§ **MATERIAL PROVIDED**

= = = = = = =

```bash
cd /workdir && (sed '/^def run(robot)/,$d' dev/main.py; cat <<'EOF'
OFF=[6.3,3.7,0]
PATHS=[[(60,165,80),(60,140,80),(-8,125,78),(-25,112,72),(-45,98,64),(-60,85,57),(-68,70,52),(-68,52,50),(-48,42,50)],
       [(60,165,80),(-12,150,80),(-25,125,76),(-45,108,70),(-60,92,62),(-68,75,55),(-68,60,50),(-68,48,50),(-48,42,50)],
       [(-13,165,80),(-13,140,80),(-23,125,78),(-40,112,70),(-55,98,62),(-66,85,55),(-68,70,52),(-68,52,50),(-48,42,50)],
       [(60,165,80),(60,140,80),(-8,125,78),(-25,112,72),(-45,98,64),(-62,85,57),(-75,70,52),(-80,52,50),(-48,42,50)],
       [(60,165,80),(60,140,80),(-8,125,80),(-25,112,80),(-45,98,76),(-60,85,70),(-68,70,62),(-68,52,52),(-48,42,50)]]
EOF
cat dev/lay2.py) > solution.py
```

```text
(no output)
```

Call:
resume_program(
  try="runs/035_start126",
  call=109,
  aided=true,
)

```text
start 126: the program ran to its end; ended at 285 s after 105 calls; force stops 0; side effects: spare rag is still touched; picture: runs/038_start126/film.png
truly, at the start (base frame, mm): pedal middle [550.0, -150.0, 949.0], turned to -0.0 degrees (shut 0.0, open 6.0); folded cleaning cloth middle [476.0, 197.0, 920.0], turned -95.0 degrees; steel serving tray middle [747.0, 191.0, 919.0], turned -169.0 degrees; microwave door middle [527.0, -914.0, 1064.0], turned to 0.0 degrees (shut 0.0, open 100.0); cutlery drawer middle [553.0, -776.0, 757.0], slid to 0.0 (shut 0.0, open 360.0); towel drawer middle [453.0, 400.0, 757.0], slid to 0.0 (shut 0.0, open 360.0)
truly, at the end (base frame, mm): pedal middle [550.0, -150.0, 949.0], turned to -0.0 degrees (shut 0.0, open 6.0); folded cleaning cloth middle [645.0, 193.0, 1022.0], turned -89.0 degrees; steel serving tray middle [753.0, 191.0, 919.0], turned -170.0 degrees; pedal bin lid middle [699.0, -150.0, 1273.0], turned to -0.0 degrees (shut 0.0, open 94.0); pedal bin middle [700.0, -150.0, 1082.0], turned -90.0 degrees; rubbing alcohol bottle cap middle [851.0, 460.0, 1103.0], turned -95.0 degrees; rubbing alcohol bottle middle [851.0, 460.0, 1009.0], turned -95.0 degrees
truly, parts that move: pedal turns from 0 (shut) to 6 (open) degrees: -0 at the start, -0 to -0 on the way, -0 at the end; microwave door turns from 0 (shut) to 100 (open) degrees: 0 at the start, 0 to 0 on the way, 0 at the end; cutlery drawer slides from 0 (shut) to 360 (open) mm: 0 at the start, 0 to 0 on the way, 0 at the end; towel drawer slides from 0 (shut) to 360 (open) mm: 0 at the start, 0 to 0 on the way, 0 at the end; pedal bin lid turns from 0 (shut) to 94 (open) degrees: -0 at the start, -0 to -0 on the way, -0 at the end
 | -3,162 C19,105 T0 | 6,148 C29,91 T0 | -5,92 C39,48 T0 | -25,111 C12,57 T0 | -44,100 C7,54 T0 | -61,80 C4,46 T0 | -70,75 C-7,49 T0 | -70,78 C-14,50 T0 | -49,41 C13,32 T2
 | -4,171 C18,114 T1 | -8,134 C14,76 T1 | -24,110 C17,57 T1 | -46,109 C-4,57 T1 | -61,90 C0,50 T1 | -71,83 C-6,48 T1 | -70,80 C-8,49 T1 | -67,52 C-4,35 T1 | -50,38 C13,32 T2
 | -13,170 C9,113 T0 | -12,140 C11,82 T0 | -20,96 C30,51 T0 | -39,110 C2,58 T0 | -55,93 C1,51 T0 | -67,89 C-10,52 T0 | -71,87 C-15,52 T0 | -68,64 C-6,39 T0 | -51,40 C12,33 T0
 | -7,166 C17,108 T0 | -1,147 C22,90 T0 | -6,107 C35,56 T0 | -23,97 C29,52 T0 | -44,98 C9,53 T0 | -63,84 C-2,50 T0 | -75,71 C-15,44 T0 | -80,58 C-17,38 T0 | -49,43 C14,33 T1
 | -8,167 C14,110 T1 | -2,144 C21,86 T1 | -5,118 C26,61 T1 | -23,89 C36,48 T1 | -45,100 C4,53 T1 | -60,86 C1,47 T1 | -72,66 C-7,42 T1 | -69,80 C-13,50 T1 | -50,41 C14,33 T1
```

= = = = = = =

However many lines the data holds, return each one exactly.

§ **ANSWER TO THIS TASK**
```bash
cd /workdir && (sed '/^def run(robot)/,$d' dev/main.py; cat <<'EOF'
OFF=[6.3,3.7,0]
PATHS=[[(60,165,80),(60,140,80),(-8,125,78),(-25,112,72),(-45,98,64),(-60,85,57),(-68,70,52),(-68,52,50),(-48,42,50)],
       [(60,165,80),(-12,150,80),(-25,125,76),(-45,108,70),(-60,92,62),(-68,75,55),(-68,60,50),(-68,48,50),(-48,42,50)],
       [(-13,165,80),(-13,140,80),(-23,125,78),(-40,112,70),(-55,98,62),(-66,85,55),(-68,70,52),(-68,52,50),(-48,42,50)],
       [(60,165,80),(60,140,80),(-8,125,78),(-25,112,72),(-45,98,64),(-62,85,57),(-75,70,52),(-80,52,50),(-48,42,50)],
       [(60,165,80),(60,140,80),(-8,125,80),(-25,112,80),(-45,98,76),(-60,85,70),(-68,70,62),(-68,52,52),(-48,42,50)]]
EOF
cat dev/lay2.py) > solution.py
```

```text
(no output)
```

Call:
resume_program(
  try="runs/035_start126",
  call=109,
  aided=true,
)

```text
start 126: the program ran to its end; ended at 285 s after 105 calls; force stops 0; side effects: spare rag is still touched; picture: runs/038_start126/film.png
truly, at the start (base frame, mm): pedal middle [550.0, -150.0, 949.0], turned to -0.0 degrees (shut 0.0, open 6.0); folded cleaning cloth middle [476.0, 197.0, 920.0], turned -95.0 degrees; steel serving tray middle [747.0, 191.0, 919.0], turned -169.0 degrees; microwave door middle [527.0, -914.0, 1064.0], turned to 0.0 degrees (shut 0.0, open 100.0); cutlery drawer middle [553.0, -776.0, 757.0], slid to 0.0 (shut 0.0, open 360.0); towel drawer middle [453.0, 400.0, 757.0], slid to 0.0 (shut 0.0, open 360.0)
truly, at the end (base frame, mm): pedal middle [550.0, -150.0, 949.0], turned to -0.0 degrees (shut 0.0, open 6.0); folded cleaning cloth middle [645.0, 193.0, 1022.0], turned -89.0 degrees; steel serving tray middle [753.0, 191.0, 919.0], turned -170.0 degrees; pedal bin lid middle [699.0, -150.0, 1273.0], turned to -0.0 degrees (shut 0.0, open 94.0); pedal bin middle [700.0, -150.0, 1082.0], turned -90.0 degrees; rubbing alcohol bottle cap middle [851.0, 460.0, 1103.0], turned -95.0 degrees; rubbing alcohol bottle middle [851.0, 460.0, 1009.0], turned -95.0 degrees
truly, parts that move: pedal turns from 0 (shut) to 6 (open) degrees: -0 at the start, -0 to -0 on the way, -0 at the end; microwave door turns from 0 (shut) to 100 (open) degrees: 0 at the start, 0 to 0 on the way, 0 at the end; cutlery drawer slides from 0 (shut) to 360 (open) mm: 0 at the start, 0 to 0 on the way, 0 at the end; towel drawer slides from 0 (shut) to 360 (open) mm: 0 at the start, 0 to 0 on the way, 0 at the end; pedal bin lid turns from 0 (shut) to 94 (open) degrees: -0 at the start, -0 to -0 on the way, -0 at the end
 | -3,162 C19,105 T0 | 6,148 C29,91 T0 | -5,92 C39,48 T0 | -25,111 C12,57 T0 | -44,100 C7,54 T0 | -61,80 C4,46 T0 | -70,75 C-7,49 T0 | -70,78 C-14,50 T0 | -49,41 C13,32 T2
 | -4,171 C18,114 T1 | -8,134 C14,76 T1 | -24,110 C17,57 T1 | -46,109 C-4,57 T1 | -61,90 C0,50 T1 | -71,83 C-6,48 T1 | -70,80 C-8,49 T1 | -67,52 C-4,35 T1 | -50,38 C13,32 T2
 | -13,170 C9,113 T0 | -12,140 C11,82 T0 | -20,96 C30,51 T0 | -39,110 C2,58 T0 | -55,93 C1,51 T0 | -67,89 C-10,52 T0 | -71,87 C-15,52 T0 | -68,64 C-6,39 T0 | -51,40 C12,33 T0
 | -7,166 C17,108 T0 | -1,147 C22,90 T0 | -6,107 C35,56 T0 | -23,97 C29,52 T0 | -44,98 C9,53 T0 | -63,84 C-2,50 T0 | -75,71 C-15,44 T0 | -80,58 C-17,38 T0 | -49,43 C14,33 T1
 | -8,167 C14,110 T1 | -2,144 C21,86 T1 | -5,118 C26,61 T1 | -23,89 C36,48 T1 | -45,100 C4,53 T1 | -60,86 C1,47 T1 | -72,66 C-7,42 T1 | -69,80 C-13,50 T1 | -50,41 C14,33 T1
```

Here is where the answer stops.